Sri Lankan composer, musician, and academic

Nadeeka Guruge (නදීක ගුරුගේ; born 27 September 1976) is a Sri Lankan composer, musician, and music educator. He is best known for his work in film and theatre music. Guruge has received multiple awards for his contributions to music direction and background music. He served as the inaugural dean of the School of Music at the Sri Lanka Technological Campus (SLTC). He is also known for his onstage concert performances and public engagement in music education and research.

==Early life and education==
Guruge was born in Anuradhapura and raised in Nuwara Eliya, Sri Lanka. He began learning guitar at the age of 14 and was initially taught by his brother. He was influenced by composer Premasiri Khemadasa, whose work shaped his approach to Western classical and Sri Lankan folk music. Sunil Santha and Clarence Wijewardena were major influences on his musical outlook, while Johann Sebastian Bach shaped his approach to film scoring and instrumental composition. Exposure to diverse musical traditions through travel and research influenced his interest in indigenous musical forms, which would become a central focus of his career.

==Career==
Guruge began his professional career in 1999 with Sanyugma, a folk music collaboration with Bolivian musician Marcello Titto Li, blending traditional and contemporary styles. He directed music for numerous theatre productions, including Rathnawalli (2006) and Sanda Langa Maranaya (2005) and composed music for several notable Sri Lankan television dramas, such as Aga Pipi Mal (2004) and Kampitha Wil (2008). He transitioned into film scoring in the early 2000s.

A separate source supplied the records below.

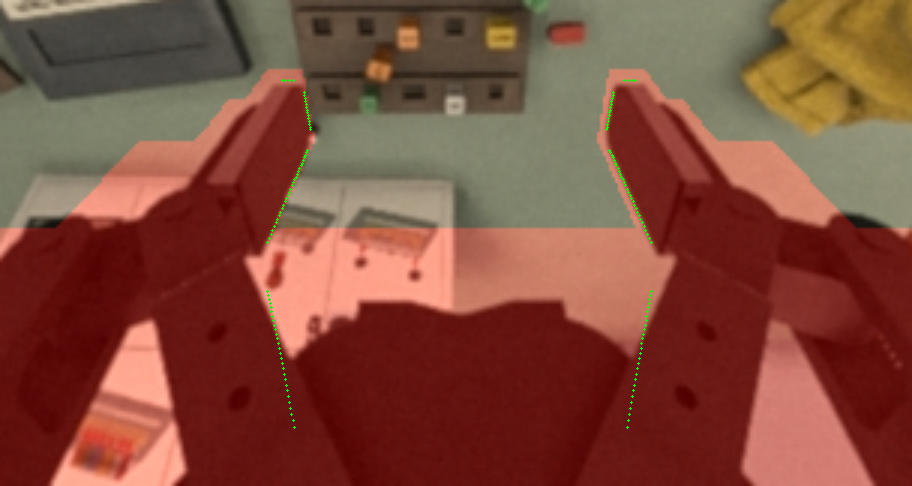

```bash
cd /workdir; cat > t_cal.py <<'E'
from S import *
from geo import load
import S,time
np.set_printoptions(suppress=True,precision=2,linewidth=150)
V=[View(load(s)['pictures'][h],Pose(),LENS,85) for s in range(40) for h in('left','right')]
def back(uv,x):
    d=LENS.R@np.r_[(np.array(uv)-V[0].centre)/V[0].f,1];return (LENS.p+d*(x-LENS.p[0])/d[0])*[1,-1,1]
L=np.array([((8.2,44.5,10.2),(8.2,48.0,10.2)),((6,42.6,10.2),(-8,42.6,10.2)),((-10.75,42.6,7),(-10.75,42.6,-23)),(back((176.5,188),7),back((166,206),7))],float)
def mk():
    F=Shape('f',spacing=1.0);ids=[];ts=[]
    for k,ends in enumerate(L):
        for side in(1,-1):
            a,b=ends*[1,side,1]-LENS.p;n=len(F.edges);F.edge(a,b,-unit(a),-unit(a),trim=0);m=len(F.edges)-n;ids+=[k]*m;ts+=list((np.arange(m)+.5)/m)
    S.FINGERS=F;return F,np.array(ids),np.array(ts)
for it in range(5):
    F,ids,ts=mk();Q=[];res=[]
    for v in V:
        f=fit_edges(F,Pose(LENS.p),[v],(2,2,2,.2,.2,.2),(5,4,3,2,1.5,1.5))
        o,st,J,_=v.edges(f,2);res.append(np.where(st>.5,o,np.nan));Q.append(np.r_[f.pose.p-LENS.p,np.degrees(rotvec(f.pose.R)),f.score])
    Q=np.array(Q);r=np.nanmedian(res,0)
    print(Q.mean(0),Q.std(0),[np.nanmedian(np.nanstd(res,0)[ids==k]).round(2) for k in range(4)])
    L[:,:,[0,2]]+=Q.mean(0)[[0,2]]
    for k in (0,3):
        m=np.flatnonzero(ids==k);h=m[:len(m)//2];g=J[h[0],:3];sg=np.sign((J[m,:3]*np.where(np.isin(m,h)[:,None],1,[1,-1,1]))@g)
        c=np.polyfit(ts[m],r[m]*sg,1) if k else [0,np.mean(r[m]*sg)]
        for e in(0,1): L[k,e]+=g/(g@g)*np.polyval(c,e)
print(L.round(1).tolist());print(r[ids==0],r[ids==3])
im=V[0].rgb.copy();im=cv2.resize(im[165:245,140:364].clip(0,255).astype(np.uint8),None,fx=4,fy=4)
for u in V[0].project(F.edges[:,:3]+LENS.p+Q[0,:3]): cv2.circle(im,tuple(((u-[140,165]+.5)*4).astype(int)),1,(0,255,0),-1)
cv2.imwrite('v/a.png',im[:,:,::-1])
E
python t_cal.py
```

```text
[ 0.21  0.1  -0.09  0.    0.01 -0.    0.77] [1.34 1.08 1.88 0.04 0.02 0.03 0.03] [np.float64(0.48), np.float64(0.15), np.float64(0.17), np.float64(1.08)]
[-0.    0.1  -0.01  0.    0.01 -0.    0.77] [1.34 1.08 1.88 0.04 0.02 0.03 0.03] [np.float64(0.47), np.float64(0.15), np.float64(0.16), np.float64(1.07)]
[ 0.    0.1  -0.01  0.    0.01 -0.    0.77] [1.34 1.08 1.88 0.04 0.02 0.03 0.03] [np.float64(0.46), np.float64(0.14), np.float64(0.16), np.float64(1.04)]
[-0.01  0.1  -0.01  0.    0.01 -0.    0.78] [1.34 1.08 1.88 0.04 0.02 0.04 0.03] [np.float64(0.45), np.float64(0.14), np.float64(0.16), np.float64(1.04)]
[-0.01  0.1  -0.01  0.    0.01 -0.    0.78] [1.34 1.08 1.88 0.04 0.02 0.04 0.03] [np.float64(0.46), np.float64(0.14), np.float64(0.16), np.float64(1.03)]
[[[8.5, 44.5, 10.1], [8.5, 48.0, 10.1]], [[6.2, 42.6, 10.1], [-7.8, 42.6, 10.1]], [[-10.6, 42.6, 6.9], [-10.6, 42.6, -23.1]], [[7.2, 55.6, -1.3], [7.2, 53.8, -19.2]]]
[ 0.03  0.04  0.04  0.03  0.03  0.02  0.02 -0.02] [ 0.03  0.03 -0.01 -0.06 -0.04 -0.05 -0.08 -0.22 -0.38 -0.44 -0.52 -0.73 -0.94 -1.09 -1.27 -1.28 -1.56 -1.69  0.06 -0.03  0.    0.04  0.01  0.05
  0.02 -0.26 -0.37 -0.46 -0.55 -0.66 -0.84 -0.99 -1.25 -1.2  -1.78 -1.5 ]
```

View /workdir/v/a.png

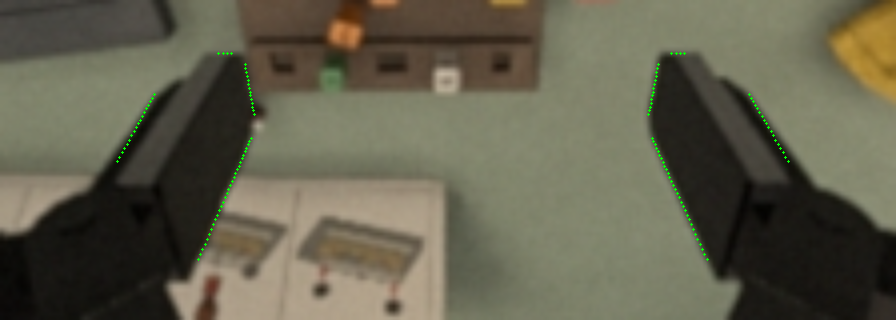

In addition to his work in composition, he has served as a judge on the Sri Lankan reality television series Derana Dream Star, a popular music competition produced by TV Derana. He was part of the judging panel for Season IV in 2012, and returned for Season XI in 2023. The show, known for discovering new musical talent.

== Film scoring and acting ==
Guruge's first credited film composition was for his score in Sulanga Enu Pinisa (2005, also known as The Forsaken Land), which was screened at the Cannes Film Festival. For this film, he used a Native American quena flute, showcasing his innovative approach. He employed synthesizers in Sankara (2007) and drew on folk music influences for Abá (2008), noting similarities between Sri Lankan dirges and Mediterranean music. His score for Cinderella (2011) was considered among his best work. His musical approach often incorporates traditional instruments and experimental techniques.

In addition to composing, Guruge played the lead role in the film Karma (2012), which was screened at several international film festivals.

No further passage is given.